English actor (born 1962)

Jonathan Scott-Taylor (born 6 March 1962) is an English actor, perhaps best known for his portrayal of the title role in the 1978 supernatural horror film Damien: Omen II.

Other credits include Tales of the Unexpected (1980), episode "Galloping Foxley", The Mill on the Floss (1978–1979), Triangle (1982-1983), Shadey (1985), and Troubles (1988)

==Early life==
He was born 6 March 1962 in São Paulo, Brazil to English parents; his father was a consultant for the fishery industry in Brazil at the time.

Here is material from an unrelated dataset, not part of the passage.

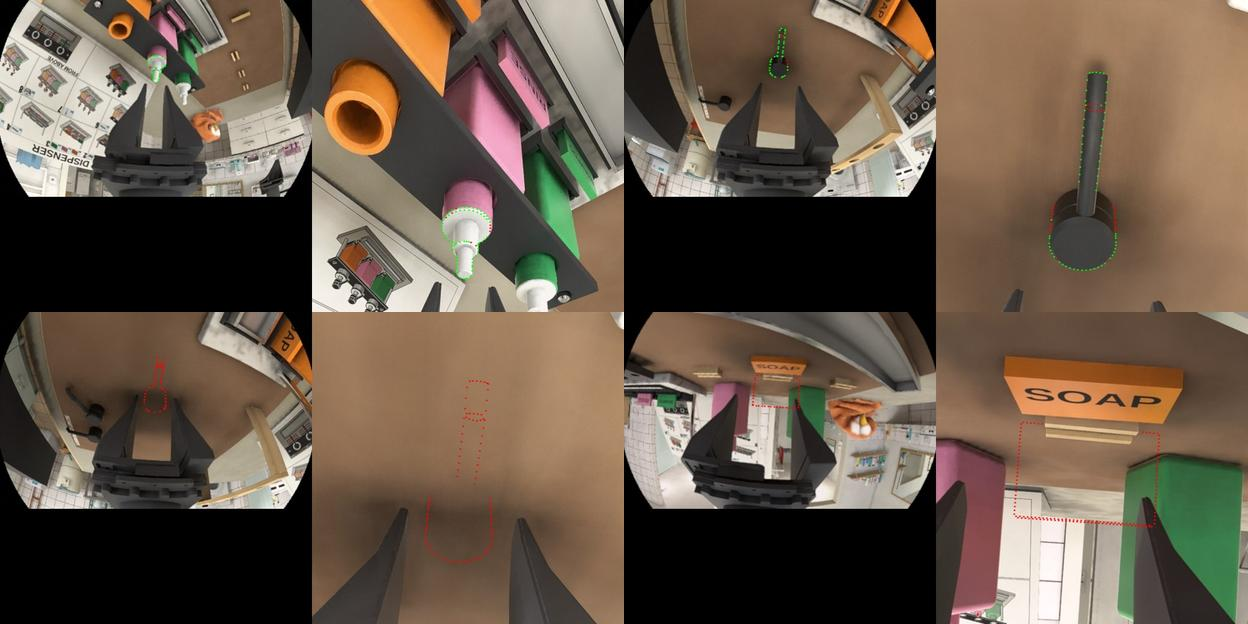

His family moved back to England when he was five years old. He was educated at Haberdashers' Aske's Boys' School, Elstree. Scott-Taylor started going to drama school at age 11.

==Acting career==
He played the character of Jim Hawkins in a stage musical of Treasure Island in 1973. He went on to take minor roles in Bugsy Malone (1976) and The Four Feathers (1978), and a starring role in a BBC production of The Winslow Boy (1977).
A Casting director watched him perform alongside Glenda Jackson in The White Devil at The Old Vic, after which he was chosen to play teen Damien Thorn in Damien: Omen II (1978).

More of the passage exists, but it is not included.